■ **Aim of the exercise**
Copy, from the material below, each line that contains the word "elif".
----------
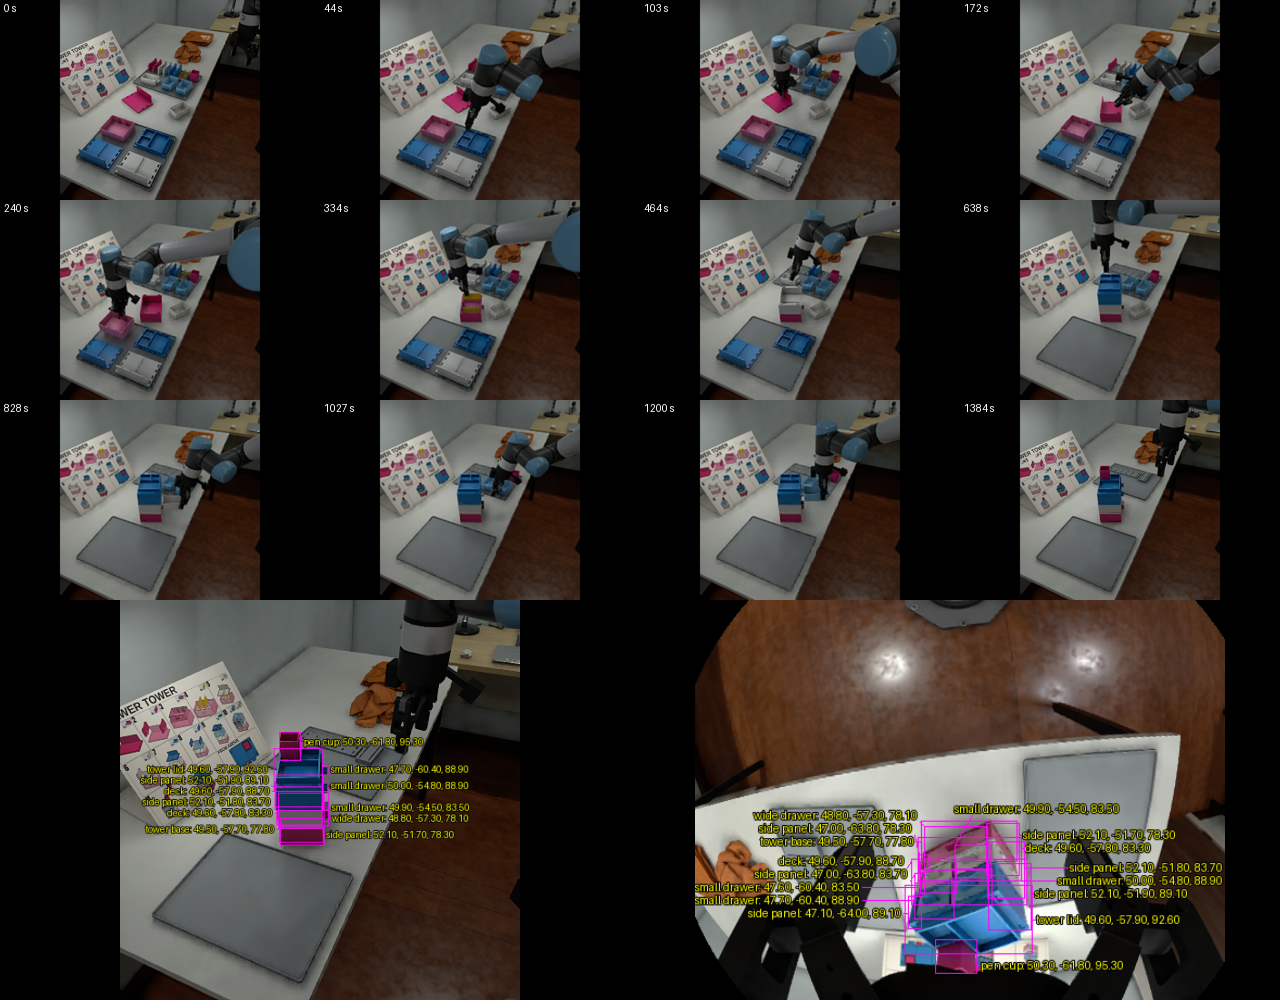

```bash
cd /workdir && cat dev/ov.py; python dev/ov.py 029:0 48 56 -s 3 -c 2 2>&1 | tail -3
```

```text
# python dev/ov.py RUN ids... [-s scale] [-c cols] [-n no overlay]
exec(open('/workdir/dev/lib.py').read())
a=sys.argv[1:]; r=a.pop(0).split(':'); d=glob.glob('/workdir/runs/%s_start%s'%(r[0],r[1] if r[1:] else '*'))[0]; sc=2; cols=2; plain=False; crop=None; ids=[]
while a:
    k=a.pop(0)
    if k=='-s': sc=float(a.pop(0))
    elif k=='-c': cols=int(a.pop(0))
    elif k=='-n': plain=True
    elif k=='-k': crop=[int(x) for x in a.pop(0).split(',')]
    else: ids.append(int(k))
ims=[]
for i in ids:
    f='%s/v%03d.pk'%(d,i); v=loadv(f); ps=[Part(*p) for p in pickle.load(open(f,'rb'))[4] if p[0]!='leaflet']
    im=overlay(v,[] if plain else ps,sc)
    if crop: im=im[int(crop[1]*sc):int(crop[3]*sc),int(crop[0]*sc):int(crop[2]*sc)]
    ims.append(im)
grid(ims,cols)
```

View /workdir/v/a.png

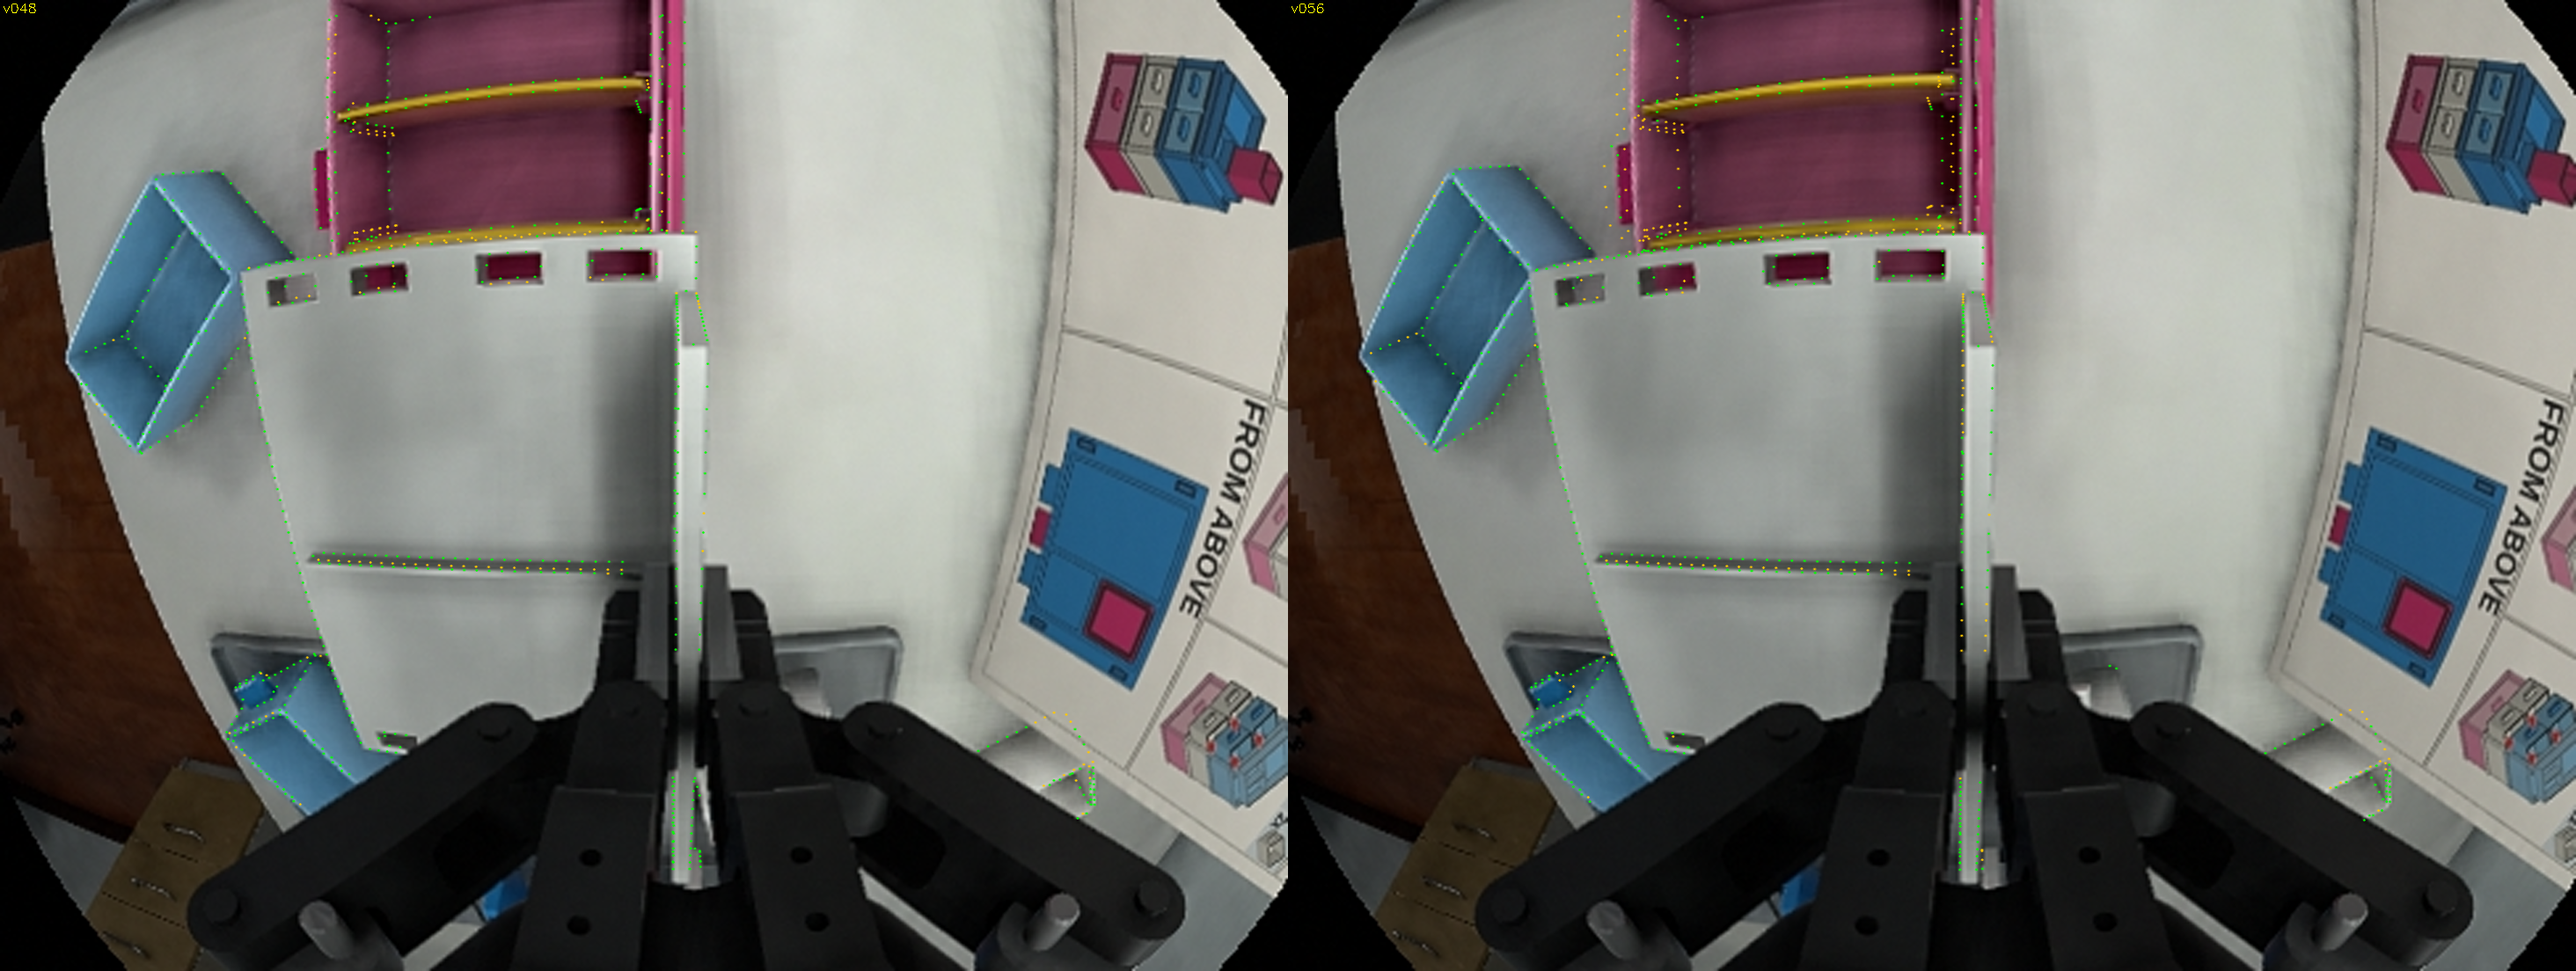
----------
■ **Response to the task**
    elif k=='-c': cols=int(a.pop(0))
    elif k=='-n': plain=True
    elif k=='-k': crop=[int(x) for x in a.pop(0).split(',')]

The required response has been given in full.